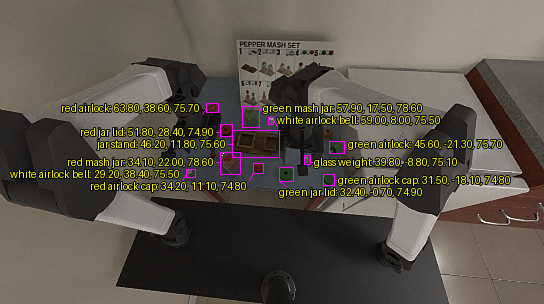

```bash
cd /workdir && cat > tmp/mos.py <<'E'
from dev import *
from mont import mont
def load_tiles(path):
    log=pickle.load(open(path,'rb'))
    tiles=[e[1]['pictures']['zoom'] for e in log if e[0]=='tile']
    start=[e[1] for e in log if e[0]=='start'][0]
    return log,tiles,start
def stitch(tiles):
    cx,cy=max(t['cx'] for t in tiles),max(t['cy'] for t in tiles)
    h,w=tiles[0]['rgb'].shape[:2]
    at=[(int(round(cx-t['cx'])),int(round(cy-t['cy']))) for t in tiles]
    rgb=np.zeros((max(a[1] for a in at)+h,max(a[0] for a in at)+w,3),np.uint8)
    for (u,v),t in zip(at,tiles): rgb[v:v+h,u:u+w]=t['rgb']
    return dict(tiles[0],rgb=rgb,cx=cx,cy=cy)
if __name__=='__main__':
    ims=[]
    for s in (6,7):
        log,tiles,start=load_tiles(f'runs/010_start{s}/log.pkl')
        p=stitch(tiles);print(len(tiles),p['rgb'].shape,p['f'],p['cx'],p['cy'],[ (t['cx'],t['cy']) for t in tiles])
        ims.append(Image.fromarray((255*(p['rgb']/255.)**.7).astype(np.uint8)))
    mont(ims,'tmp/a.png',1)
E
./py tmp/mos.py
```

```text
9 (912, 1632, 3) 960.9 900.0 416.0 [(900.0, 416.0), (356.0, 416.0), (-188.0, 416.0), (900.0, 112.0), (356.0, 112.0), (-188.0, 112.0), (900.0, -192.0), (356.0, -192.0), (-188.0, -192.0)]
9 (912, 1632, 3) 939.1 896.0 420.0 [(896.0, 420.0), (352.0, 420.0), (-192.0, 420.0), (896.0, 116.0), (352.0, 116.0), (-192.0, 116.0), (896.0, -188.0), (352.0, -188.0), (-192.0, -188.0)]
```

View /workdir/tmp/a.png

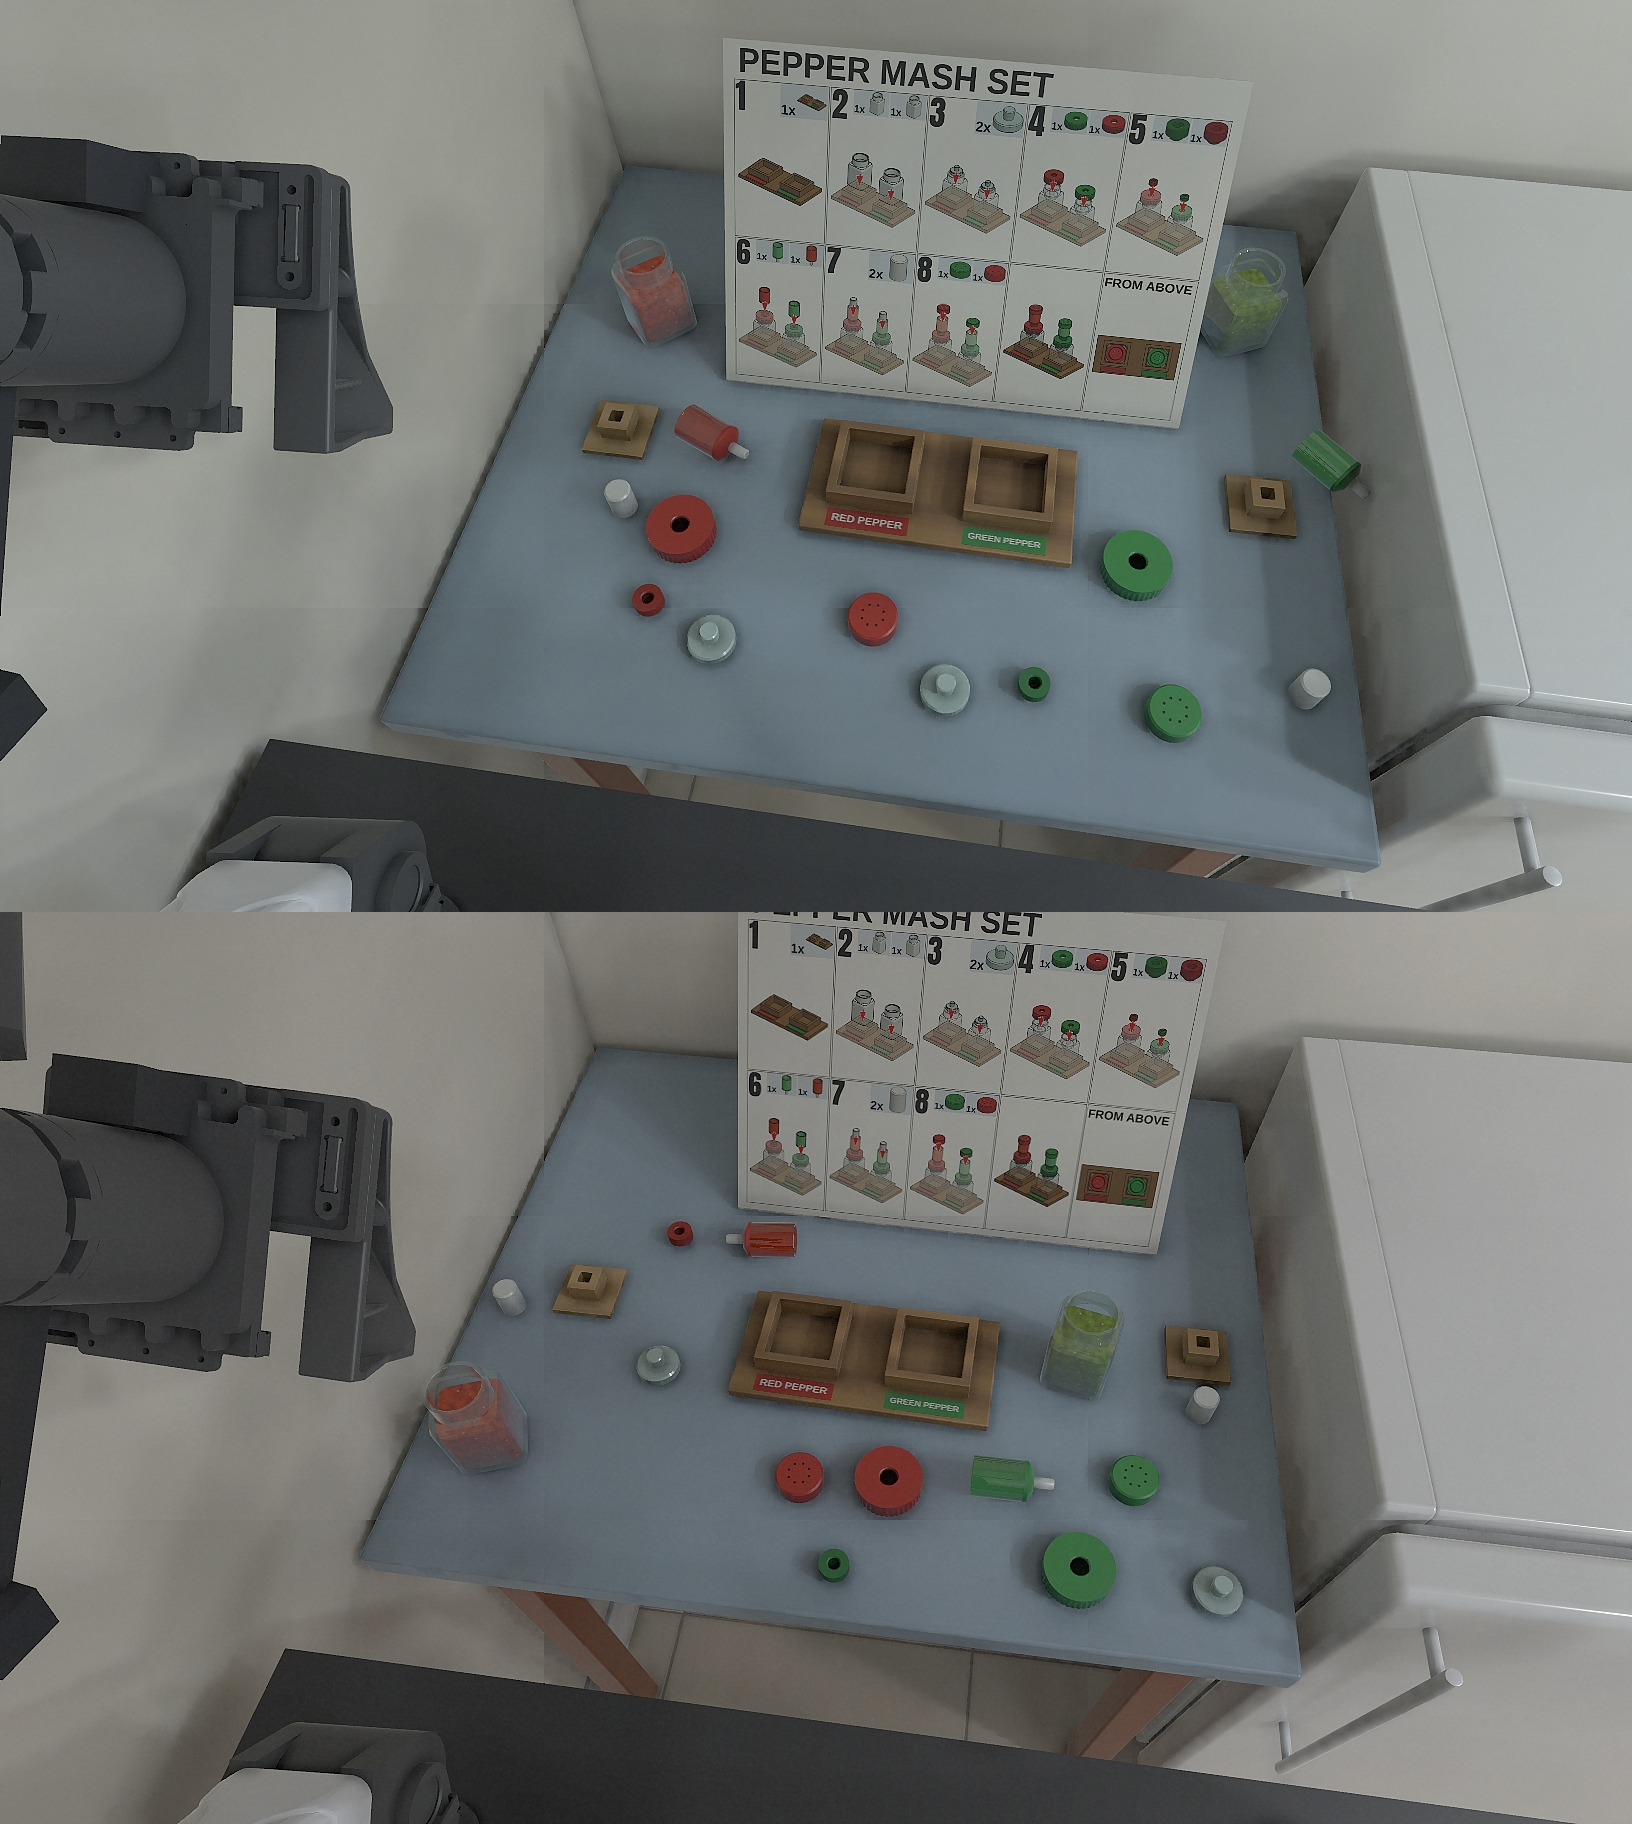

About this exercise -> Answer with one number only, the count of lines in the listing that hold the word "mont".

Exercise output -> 2